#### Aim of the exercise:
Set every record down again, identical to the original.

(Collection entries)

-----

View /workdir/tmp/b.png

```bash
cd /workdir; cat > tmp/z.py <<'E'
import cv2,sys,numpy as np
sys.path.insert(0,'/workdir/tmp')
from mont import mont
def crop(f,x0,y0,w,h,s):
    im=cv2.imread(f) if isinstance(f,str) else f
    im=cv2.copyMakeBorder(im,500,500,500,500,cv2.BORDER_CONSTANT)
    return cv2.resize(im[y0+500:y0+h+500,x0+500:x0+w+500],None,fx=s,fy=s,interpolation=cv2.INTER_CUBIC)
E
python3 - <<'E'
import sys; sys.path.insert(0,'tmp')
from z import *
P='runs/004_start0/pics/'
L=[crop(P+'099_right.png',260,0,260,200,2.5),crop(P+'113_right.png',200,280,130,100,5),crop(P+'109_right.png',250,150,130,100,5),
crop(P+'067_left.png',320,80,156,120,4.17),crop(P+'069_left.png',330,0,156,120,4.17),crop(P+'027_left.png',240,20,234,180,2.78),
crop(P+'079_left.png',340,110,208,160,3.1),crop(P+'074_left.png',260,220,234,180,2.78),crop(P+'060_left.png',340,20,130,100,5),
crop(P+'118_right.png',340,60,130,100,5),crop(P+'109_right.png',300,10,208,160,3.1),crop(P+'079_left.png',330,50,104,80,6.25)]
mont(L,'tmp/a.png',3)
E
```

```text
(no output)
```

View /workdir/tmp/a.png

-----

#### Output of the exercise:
View /workdir/tmp/b.png

```bash
cd /workdir; cat > tmp/z.py <<'E'
import cv2,sys,numpy as np
sys.path.insert(0,'/workdir/tmp')
from mont import mont
def crop(f,x0,y0,w,h,s):
    im=cv2.imread(f) if isinstance(f,str) else f
    im=cv2.copyMakeBorder(im,500,500,500,500,cv2.BORDER_CONSTANT)
    return cv2.resize(im[y0+500:y0+h+500,x0+500:x0+w+500],None,fx=s,fy=s,interpolation=cv2.INTER_CUBIC)
E
python3 - <<'E'
import sys; sys.path.insert(0,'tmp')
from z import *
P='runs/004_start0/pics/'
L=[crop(P+'099_right.png',260,0,260,200,2.5),crop(P+'113_right.png',200,280,130,100,5),crop(P+'109_right.png',250,150,130,100,5),
crop(P+'067_left.png',320,80,156,120,4.17),crop(P+'069_left.png',330,0,156,120,4.17),crop(P+'027_left.png',240,20,234,180,2.78),
crop(P+'079_left.png',340,110,208,160,3.1),crop(P+'074_left.png',260,220,234,180,2.78),crop(P+'060_left.png',340,20,130,100,5),
crop(P+'118_right.png',340,60,130,100,5),crop(P+'109_right.png',300,10,208,160,3.1),crop(P+'079_left.png',330,50,104,80,6.25)]
mont(L,'tmp/a.png',3)
E
```

```text
(no output)
```

View /workdir/tmp/a.png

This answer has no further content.